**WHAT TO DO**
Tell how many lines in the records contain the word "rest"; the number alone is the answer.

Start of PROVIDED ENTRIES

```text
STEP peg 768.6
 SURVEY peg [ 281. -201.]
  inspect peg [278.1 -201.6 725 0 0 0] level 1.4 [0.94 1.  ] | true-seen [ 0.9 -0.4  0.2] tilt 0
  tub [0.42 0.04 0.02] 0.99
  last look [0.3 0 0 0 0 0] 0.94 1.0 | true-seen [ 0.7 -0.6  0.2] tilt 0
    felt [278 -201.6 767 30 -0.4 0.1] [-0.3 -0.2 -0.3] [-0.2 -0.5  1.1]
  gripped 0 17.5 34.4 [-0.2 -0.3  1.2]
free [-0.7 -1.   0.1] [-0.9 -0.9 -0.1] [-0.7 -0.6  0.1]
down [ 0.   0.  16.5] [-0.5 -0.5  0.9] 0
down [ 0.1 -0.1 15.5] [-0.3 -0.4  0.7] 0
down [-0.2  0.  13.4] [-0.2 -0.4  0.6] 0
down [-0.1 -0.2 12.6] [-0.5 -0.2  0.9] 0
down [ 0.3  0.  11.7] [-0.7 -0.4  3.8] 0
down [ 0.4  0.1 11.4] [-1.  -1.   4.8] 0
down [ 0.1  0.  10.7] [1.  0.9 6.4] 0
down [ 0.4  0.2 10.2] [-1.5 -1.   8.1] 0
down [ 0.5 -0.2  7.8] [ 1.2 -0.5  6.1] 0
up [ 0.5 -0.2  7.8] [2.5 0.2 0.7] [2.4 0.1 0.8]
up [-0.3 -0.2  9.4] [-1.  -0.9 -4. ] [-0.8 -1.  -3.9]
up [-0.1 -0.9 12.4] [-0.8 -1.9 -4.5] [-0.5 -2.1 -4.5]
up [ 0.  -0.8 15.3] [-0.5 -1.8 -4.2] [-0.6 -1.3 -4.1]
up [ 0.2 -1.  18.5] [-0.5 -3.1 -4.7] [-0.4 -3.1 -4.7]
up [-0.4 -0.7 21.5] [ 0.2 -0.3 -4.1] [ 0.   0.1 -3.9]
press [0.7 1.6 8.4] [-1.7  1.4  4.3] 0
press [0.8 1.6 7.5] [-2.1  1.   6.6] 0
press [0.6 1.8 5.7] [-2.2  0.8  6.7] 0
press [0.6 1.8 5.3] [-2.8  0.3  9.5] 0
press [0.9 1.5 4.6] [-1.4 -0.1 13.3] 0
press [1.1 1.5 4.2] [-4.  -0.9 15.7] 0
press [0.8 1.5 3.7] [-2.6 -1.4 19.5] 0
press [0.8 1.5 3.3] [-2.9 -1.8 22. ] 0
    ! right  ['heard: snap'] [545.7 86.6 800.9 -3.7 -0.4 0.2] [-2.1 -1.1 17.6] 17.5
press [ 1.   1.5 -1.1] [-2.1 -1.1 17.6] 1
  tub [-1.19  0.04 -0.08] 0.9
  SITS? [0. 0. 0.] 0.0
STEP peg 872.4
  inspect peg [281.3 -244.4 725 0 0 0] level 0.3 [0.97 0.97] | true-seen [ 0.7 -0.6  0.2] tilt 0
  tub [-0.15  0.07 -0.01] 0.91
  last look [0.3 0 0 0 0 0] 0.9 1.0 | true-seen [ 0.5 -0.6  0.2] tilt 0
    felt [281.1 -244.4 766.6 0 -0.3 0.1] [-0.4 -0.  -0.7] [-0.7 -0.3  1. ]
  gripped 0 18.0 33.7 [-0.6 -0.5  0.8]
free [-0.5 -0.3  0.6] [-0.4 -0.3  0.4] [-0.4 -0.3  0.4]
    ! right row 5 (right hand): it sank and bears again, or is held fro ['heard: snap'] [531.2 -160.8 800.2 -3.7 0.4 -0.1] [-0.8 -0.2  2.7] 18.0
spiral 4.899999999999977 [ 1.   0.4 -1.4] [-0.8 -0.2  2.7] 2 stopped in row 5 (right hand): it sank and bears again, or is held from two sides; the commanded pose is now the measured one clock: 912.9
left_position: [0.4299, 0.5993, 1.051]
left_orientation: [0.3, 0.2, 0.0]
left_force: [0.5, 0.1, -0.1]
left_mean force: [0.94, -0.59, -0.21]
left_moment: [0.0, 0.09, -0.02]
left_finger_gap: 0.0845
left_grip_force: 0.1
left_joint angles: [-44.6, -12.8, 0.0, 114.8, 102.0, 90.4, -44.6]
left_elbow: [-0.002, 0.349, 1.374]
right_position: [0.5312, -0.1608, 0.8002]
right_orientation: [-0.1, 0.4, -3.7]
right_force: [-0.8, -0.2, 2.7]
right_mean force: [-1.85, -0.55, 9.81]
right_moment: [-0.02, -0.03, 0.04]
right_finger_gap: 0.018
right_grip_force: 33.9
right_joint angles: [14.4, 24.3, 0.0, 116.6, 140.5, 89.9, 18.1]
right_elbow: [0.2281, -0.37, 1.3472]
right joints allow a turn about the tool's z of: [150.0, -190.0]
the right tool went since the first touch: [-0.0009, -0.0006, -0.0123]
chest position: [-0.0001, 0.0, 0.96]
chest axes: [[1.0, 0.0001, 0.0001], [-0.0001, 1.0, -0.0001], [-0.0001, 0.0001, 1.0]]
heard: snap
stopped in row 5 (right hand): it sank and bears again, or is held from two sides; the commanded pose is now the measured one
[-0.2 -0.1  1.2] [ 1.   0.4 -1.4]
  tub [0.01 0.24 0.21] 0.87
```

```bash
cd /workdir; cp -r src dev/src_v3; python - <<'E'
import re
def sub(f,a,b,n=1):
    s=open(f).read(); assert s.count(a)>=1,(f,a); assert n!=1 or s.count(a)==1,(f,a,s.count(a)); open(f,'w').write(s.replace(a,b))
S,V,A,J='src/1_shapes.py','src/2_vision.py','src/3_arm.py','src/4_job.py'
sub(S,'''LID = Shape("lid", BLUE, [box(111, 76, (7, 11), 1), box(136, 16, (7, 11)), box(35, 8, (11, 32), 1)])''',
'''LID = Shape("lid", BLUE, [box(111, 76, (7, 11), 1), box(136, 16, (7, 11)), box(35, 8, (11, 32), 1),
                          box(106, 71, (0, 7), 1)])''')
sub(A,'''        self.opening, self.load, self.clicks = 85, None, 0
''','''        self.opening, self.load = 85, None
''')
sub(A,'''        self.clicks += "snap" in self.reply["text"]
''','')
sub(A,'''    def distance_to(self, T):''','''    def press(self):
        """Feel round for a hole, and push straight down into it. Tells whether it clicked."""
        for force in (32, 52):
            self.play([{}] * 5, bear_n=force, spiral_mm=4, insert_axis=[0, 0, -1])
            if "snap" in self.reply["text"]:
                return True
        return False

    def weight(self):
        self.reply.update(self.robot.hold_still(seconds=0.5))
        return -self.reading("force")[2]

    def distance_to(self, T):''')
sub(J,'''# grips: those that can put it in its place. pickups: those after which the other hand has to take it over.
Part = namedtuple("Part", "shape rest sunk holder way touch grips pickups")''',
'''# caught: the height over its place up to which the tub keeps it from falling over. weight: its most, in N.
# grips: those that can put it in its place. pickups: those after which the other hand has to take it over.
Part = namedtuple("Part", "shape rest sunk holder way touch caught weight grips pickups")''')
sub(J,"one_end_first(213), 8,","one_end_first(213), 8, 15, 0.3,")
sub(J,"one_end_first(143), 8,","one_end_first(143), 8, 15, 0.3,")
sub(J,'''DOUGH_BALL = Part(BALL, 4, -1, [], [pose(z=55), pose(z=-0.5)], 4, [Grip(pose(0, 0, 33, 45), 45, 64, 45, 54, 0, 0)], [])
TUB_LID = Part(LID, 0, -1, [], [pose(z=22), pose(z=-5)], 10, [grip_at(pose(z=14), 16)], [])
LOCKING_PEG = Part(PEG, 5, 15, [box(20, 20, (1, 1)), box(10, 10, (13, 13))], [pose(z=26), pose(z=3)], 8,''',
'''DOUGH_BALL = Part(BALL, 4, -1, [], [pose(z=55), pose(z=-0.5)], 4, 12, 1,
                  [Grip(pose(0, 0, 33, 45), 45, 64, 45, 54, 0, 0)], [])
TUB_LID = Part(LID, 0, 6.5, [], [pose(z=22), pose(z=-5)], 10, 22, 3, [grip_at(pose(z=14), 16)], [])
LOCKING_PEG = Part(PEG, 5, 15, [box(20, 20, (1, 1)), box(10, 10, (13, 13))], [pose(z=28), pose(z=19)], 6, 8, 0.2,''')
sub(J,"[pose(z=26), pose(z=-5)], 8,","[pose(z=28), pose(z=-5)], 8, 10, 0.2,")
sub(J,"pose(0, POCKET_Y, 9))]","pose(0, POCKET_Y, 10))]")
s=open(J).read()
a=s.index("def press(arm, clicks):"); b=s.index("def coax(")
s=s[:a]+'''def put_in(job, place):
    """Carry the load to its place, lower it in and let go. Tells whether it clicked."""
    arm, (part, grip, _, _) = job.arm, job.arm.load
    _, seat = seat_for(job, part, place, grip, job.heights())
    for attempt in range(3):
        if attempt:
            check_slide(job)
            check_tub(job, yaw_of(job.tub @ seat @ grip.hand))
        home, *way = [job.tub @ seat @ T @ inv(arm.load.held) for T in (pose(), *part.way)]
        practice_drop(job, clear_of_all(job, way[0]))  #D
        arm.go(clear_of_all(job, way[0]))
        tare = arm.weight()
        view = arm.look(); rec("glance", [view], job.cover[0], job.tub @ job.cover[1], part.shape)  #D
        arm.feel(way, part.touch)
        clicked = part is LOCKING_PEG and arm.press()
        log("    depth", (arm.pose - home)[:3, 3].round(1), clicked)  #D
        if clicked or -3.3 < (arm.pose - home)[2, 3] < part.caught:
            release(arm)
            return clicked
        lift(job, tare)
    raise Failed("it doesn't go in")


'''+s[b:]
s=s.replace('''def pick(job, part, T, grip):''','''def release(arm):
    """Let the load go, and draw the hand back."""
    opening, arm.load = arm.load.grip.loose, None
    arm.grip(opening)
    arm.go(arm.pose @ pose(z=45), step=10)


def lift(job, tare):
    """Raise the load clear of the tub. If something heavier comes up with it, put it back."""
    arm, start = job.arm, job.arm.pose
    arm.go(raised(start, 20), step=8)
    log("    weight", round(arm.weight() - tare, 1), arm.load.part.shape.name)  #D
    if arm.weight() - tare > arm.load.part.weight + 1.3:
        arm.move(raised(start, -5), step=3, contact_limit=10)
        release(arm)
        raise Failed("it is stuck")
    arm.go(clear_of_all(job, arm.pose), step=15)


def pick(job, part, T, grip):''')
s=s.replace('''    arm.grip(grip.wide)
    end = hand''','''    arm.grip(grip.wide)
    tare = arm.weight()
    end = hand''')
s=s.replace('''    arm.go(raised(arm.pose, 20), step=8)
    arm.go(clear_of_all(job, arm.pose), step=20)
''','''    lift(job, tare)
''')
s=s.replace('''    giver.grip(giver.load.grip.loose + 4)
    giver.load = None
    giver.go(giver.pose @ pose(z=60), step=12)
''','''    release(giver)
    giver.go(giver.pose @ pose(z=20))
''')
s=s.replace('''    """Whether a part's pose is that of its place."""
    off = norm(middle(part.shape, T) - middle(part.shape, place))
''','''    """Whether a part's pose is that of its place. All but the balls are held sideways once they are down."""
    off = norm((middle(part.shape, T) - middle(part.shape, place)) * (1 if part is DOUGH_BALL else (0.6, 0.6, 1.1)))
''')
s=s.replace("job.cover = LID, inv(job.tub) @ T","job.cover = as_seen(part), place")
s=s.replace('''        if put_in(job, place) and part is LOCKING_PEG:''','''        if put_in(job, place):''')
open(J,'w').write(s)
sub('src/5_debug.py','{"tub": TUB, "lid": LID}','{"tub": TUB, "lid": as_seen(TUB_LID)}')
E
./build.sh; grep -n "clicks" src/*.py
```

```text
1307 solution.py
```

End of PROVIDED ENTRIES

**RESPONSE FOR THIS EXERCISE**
2